Summary
- United Nations Conference on Trade and Development (UNCTAD) secretary-general Mukhisa Kituyi said the G20 debt moratorium would have helped Nairobi to free up about $900 million (Sh97.98 billion) in deferred bilateral debt servicing costs.
- The cash could have been rechanneled to other pressing needs related to alleviation of Covid-19 that has battered the Kenyan economy.
- The G20 in April agreed to suspend payment obligations on bilateral debt owed by their least developed counterparts through the end of the year under pressure from global organisations such as the Geneva-based UNCTAD.
The United Nation’s has faulted Kenya’s reluctance to take up the debt relief initiative by a group of world’s 20 major economies or G20 at a time servicing costs are eating into a significant chunk of revenue.
United Nations Conference on Trade and Development (UNCTAD) secretary-general Mukhisa Kituyi said the G20 debt moratorium would have helped Nairobi to free up about $900 million (Sh97.98 billion) in deferred bilateral debt servicing costs.
The cash could have been rechanneled to other pressing needs related to alleviation of Covid-19 that has battered the Kenyan economy.
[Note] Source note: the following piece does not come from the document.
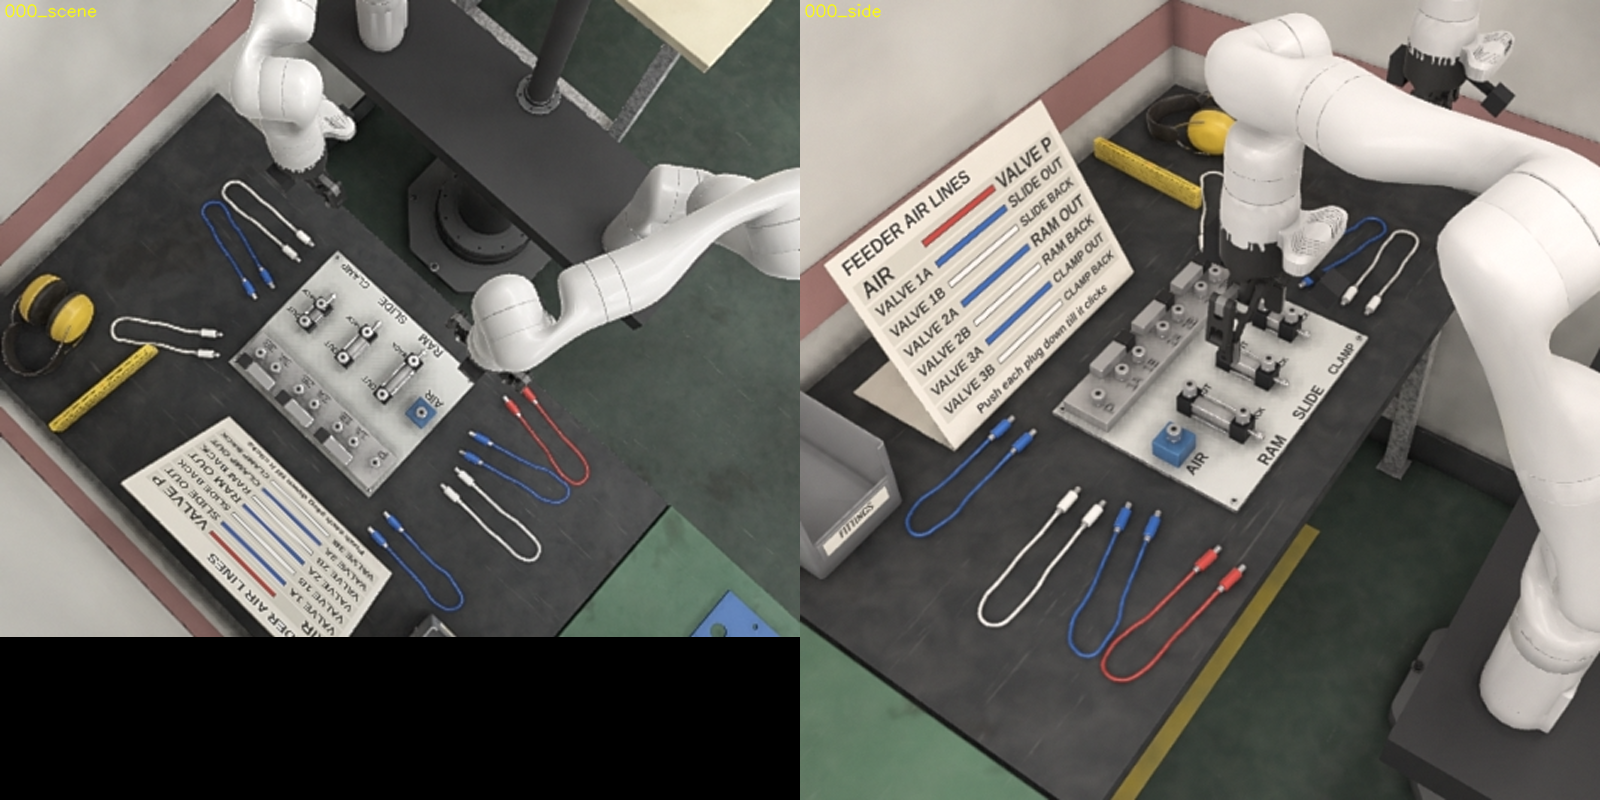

The G20 in April agreed to suspend payment obligations on bilateral debt owed by their least developed counterparts through the end of the year under pressure from global organisations such as the Geneva-based UNCTAD.
“We have been driving international campaigns for such facilities, not just the debt service suspension initiative (DSSI) of G20 but also mobilisation of extra liquidity through the special drawing rights at the IMF. When such instruments come on board, I look forward that my own country can also be a beneficiary, but for reasons that are still difficult to understand, it excludes itself,” Dr Kituyi said in an interview in Nairobi.
“Unfortunately, the Kenyan government voluntarily declined to use the possibility of $900 million on the DSSI when economies which are in a much healthier and stronger positions than Kenya are running at that.”
Kenya turned down the G20 initiative, saying the terms of the deal were too restrictive and it also fretted the impact that debt relief might have on Kenya’s credit rating.
Nairobi, for instance, was concerned that terms of the deal limiting countries’ access to international capital markets during the standstill could hinder Kenya’s ability to finance its deficit later in the year.
“The rejection of the DSSI has not in any way slowed down the negative impression of Kenya’s credit rating,” Dr Kituyi said, citing Standards and Poor’s (S&P) downgrade of Kenya’s debt outlook from stable to negative in July over high debt and interest burden.